Invested Indifference

How Violence Persists in Settler Colonial Society

 A divergent perspective on the contemporary disappearance and murder of Indigenous women and girls in Canada. 

In 2004, Amnesty International characterized Canadian society as “indifferent” to the high rates of violence faced by Indigenous women and girls. When the Canadian government took another twelve years to launch a national inquiry, that indictment seemed true.
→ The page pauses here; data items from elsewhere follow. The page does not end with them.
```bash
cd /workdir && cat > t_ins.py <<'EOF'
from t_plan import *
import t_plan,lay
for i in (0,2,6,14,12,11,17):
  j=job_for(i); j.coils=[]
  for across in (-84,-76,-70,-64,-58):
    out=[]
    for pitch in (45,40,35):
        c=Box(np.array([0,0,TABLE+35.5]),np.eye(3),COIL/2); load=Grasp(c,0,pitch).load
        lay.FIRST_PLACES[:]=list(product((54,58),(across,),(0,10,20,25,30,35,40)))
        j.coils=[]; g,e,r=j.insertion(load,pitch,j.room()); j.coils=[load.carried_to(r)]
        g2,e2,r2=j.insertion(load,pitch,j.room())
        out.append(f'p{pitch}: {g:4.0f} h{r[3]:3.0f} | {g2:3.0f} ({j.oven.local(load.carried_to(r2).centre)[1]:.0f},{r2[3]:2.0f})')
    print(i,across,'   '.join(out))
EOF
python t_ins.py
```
Invested Indifference offers a divergent perspective on the contemporary disappearance and murder of Indigenous women and girls in Canada. It does so by examining practices at three different historical moments in the same location, the place we now call Edmonton, juxtaposing late-nineteenth-century texts, documents concerning the former Charles Camsell Indian Hospital, and contemporary online police materials. Through a critical analysis of the seemingly disparate discourses circulating through these materials, Kara Granzow makes the claim that what we see as societal indifference does not come from an absence of feeling but from a deep-rooted and affective investment in framing specific lives as disposable. Granzow demonstrates that through mechanisms such as the law, medicine, and control of land and space, gendered and racialized everyday violence against Indigenous people has become symbolically and politically entrenched as a central practice in the social construction of Canadian nationhood. Invested Indifference exposes the thread of violence not as past, but as running through our settler-colonial present.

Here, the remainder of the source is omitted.